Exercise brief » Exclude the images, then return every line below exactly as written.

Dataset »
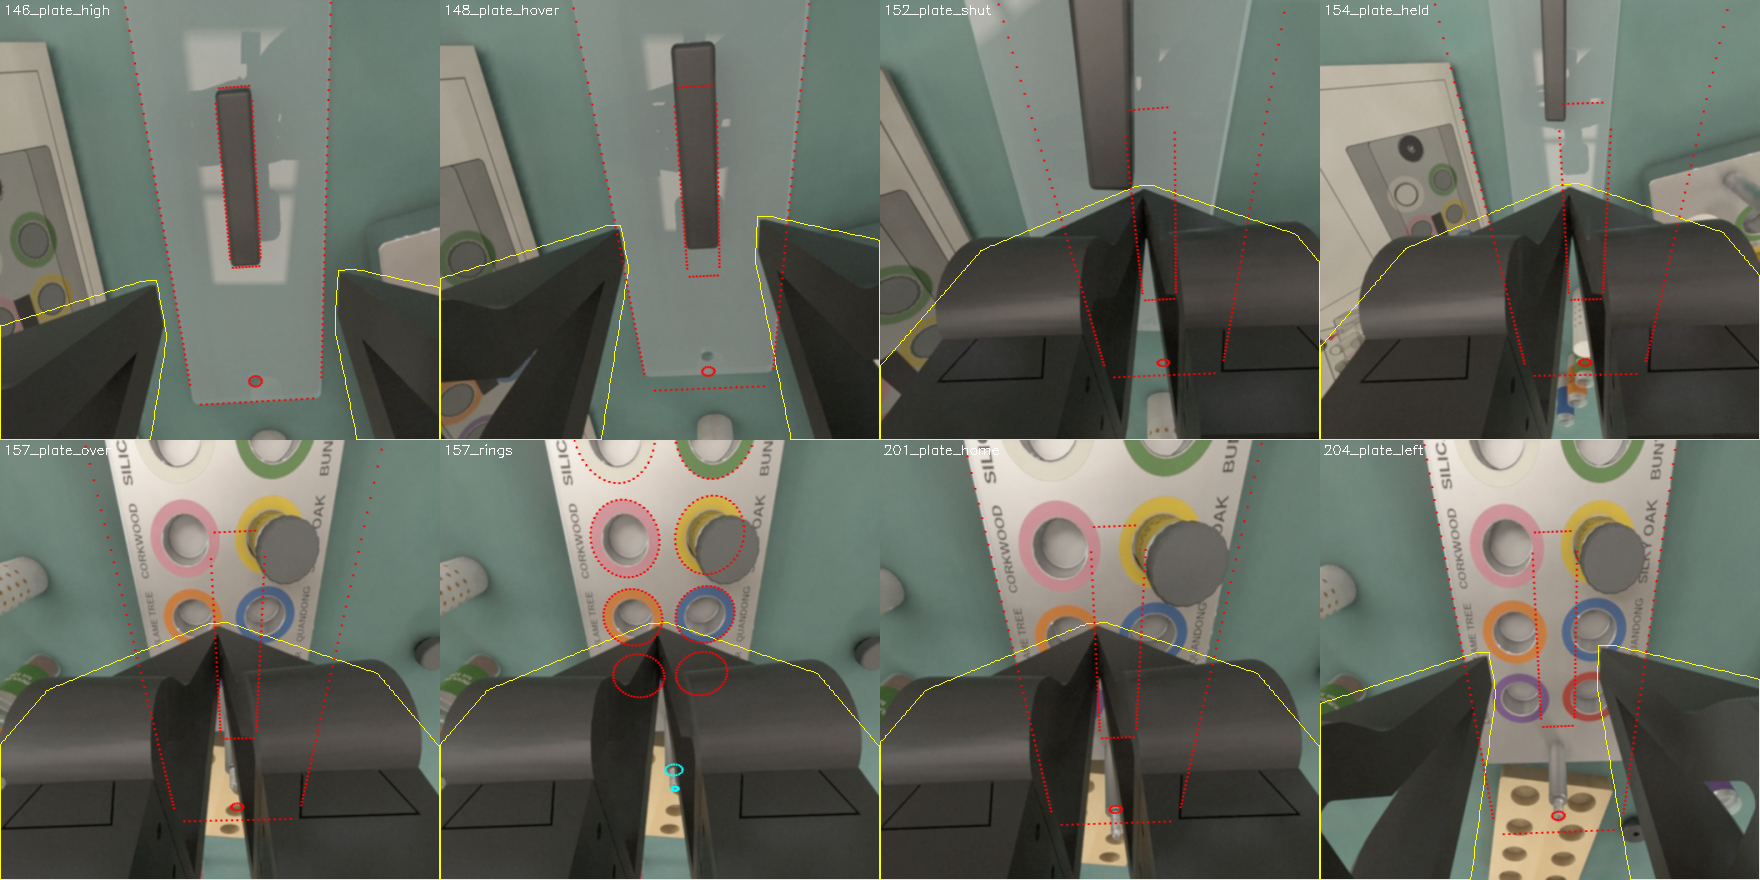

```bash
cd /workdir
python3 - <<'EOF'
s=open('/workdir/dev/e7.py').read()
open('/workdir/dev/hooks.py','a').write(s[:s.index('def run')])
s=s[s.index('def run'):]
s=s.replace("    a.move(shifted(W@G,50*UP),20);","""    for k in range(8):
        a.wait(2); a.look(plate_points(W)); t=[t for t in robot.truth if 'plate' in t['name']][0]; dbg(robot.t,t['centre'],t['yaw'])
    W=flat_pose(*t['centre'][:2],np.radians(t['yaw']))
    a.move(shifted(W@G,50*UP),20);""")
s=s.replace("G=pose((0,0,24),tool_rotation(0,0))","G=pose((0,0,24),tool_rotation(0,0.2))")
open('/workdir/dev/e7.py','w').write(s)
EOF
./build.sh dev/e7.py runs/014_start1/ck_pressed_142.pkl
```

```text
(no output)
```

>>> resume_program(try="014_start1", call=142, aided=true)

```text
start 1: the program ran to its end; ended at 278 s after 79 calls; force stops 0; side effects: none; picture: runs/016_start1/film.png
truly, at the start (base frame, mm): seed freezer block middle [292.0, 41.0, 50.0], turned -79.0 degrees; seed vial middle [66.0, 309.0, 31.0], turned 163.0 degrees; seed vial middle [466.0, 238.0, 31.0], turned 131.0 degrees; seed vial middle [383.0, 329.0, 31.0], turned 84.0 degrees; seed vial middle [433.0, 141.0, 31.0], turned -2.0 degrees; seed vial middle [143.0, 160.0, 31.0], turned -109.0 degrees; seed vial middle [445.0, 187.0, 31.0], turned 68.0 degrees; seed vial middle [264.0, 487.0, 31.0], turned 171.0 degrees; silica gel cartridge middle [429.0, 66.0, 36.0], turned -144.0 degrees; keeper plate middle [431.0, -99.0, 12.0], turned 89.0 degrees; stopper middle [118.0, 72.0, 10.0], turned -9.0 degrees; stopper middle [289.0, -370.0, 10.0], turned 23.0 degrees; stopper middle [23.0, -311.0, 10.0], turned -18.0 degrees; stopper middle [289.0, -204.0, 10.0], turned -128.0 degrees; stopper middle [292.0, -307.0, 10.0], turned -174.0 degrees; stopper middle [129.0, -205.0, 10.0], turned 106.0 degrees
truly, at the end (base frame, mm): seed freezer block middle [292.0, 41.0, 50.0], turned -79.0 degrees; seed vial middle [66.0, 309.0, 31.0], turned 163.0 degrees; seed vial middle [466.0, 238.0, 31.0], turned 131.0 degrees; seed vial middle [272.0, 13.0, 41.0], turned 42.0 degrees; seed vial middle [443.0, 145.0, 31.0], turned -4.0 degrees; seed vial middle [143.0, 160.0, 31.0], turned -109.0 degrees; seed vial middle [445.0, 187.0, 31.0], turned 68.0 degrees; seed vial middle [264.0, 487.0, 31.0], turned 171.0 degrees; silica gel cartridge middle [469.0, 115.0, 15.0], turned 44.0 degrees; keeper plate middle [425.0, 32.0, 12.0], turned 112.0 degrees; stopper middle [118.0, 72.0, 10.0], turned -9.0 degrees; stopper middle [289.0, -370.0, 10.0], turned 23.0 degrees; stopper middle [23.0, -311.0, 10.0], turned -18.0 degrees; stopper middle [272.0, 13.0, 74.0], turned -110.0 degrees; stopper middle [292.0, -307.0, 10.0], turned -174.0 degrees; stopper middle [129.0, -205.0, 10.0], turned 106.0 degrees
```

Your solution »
```bash
cd /workdir
python3 - <<'EOF'
s=open('/workdir/dev/e7.py').read()
open('/workdir/dev/hooks.py','a').write(s[:s.index('def run')])
s=s[s.index('def run'):]
s=s.replace("    a.move(shifted(W@G,50*UP),20);","""    for k in range(8):
        a.wait(2); a.look(plate_points(W)); t=[t for t in robot.truth if 'plate' in t['name']][0]; dbg(robot.t,t['centre'],t['yaw'])
    W=flat_pose(*t['centre'][:2],np.radians(t['yaw']))
    a.move(shifted(W@G,50*UP),20);""")
s=s.replace("G=pose((0,0,24),tool_rotation(0,0))","G=pose((0,0,24),tool_rotation(0,0.2))")
open('/workdir/dev/e7.py','w').write(s)
EOF
./build.sh dev/e7.py runs/014_start1/ck_pressed_142.pkl
```

```text
(no output)
```

>>> resume_program(try="014_start1", call=142, aided=true)

```text
start 1: the program ran to its end; ended at 278 s after 79 calls; force stops 0; side effects: none; picture: runs/016_start1/film.png
truly, at the start (base frame, mm): seed freezer block middle [292.0, 41.0, 50.0], turned -79.0 degrees; seed vial middle [66.0, 309.0, 31.0], turned 163.0 degrees; seed vial middle [466.0, 238.0, 31.0], turned 131.0 degrees; seed vial middle [383.0, 329.0, 31.0], turned 84.0 degrees; seed vial middle [433.0, 141.0, 31.0], turned -2.0 degrees; seed vial middle [143.0, 160.0, 31.0], turned -109.0 degrees; seed vial middle [445.0, 187.0, 31.0], turned 68.0 degrees; seed vial middle [264.0, 487.0, 31.0], turned 171.0 degrees; silica gel cartridge middle [429.0, 66.0, 36.0], turned -144.0 degrees; keeper plate middle [431.0, -99.0, 12.0], turned 89.0 degrees; stopper middle [118.0, 72.0, 10.0], turned -9.0 degrees; stopper middle [289.0, -370.0, 10.0], turned 23.0 degrees; stopper middle [23.0, -311.0, 10.0], turned -18.0 degrees; stopper middle [289.0, -204.0, 10.0], turned -128.0 degrees; stopper middle [292.0, -307.0, 10.0], turned -174.0 degrees; stopper middle [129.0, -205.0, 10.0], turned 106.0 degrees
truly, at the end (base frame, mm): seed freezer block middle [292.0, 41.0, 50.0], turned -79.0 degrees; seed vial middle [66.0, 309.0, 31.0], turned 163.0 degrees; seed vial middle [466.0, 238.0, 31.0], turned 131.0 degrees; seed vial middle [272.0, 13.0, 41.0], turned 42.0 degrees; seed vial middle [443.0, 145.0, 31.0], turned -4.0 degrees; seed vial middle [143.0, 160.0, 31.0], turned -109.0 degrees; seed vial middle [445.0, 187.0, 31.0], turned 68.0 degrees; seed vial middle [264.0, 487.0, 31.0], turned 171.0 degrees; silica gel cartridge middle [469.0, 115.0, 15.0], turned 44.0 degrees; keeper plate middle [425.0, 32.0, 12.0], turned 112.0 degrees; stopper middle [118.0, 72.0, 10.0], turned -9.0 degrees; stopper middle [289.0, -370.0, 10.0], turned 23.0 degrees; stopper middle [23.0, -311.0, 10.0], turned -18.0 degrees; stopper middle [272.0, 13.0, 74.0], turned -110.0 degrees; stopper middle [292.0, -307.0, 10.0], turned -174.0 degrees; stopper middle [129.0, -205.0, 10.0], turned 106.0 degrees
```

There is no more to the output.